Every time I inch closer to agreeing that steroid users should be banned from the Hall of Fame, something happens to keep me inclined toward voting for them.

A proposed statue of Bud Selig is the latest of those somethings.

Isn't that like the Cy Young Award being renamed the Roger Clemens Award or Barry Bonds winning a Nobel Prize for fair play?

Seriously, I'm supposed to quit voting for Mark McGwire for the Hall of Fame, but the Brewers can build a monument to Bud Selig?

I understand that Selig will receive this honor because Milwaukee might not have Major League Baseball without him.

Still, isn't this the same Bud Selig who was the commissioner of the steroids era?

If the CEO of another business didn't protect its integrity any better than Selig did baseball's, he would have been fired in disgrace a decade ago.

Yet Selig remains commissioner to this day.

That's why I disagree with fans who don't want cheaters in Cooperstown. I understand the sentiment. I vote for McGwire every year he's on the ballot but don't really want him in the Hall.

What I do want is equal enforcement of all our anger. Punishing only premier players is too selective.

Maybe 10 to 12 performed well enough for Hall consideration and they would be the only people in all of baseball held accountable for the era.

Among those who wouldn't be are owners and upper-management types who still are prospering now from being irresponsible then.

That includes everybody from Jerry Reinsdorf to John Schuerholz to Tony La Russa to - well, to just about everybody in the game at the time.

If you guaranteed that others from the era never would make the Hall, I'll stop voting for players who used steroids. But let's face it. Selig will get in his first time on the ballot.

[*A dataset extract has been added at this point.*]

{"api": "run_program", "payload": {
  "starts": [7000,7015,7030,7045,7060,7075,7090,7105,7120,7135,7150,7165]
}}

Many express opposition to the McGwires getting into Cooperstown, yet they aren't concerned with the Seligs getting there.

Essentially, your e-mails tell me, that's because the McGwires actually used steroids and the Seligs didn't.

Sorry, but that logic isn't logical enough for me.

The commissioner, owners, general managers and managers had to know - just had to know - that players were using performance enhancers. Still, they did little or nothing.

The counter to that argument is that they had no choice because the players union blocked drug testing.

Ah, but it seems to me that CEO Selig could have done quite a bit.

First, he privately could have encouraged others in the game to report to MLB security their suspicions that specific players were using.

Second, to embarrass the union into action Selig could have used his pulpit to emphasize the severity of the problem to the public and the media.

Finally, instead of waiting for Congress to get involved, Selig could have asked his college roommate, U.S. Sen. Herb Kohl of Wisconsin, to involve it sooner.

That would have helped the game, but instead Selig chose not to jeopardize cash flow.

Folks, I'll start punishing the McGwires when others stop erecting statues of the Seligs.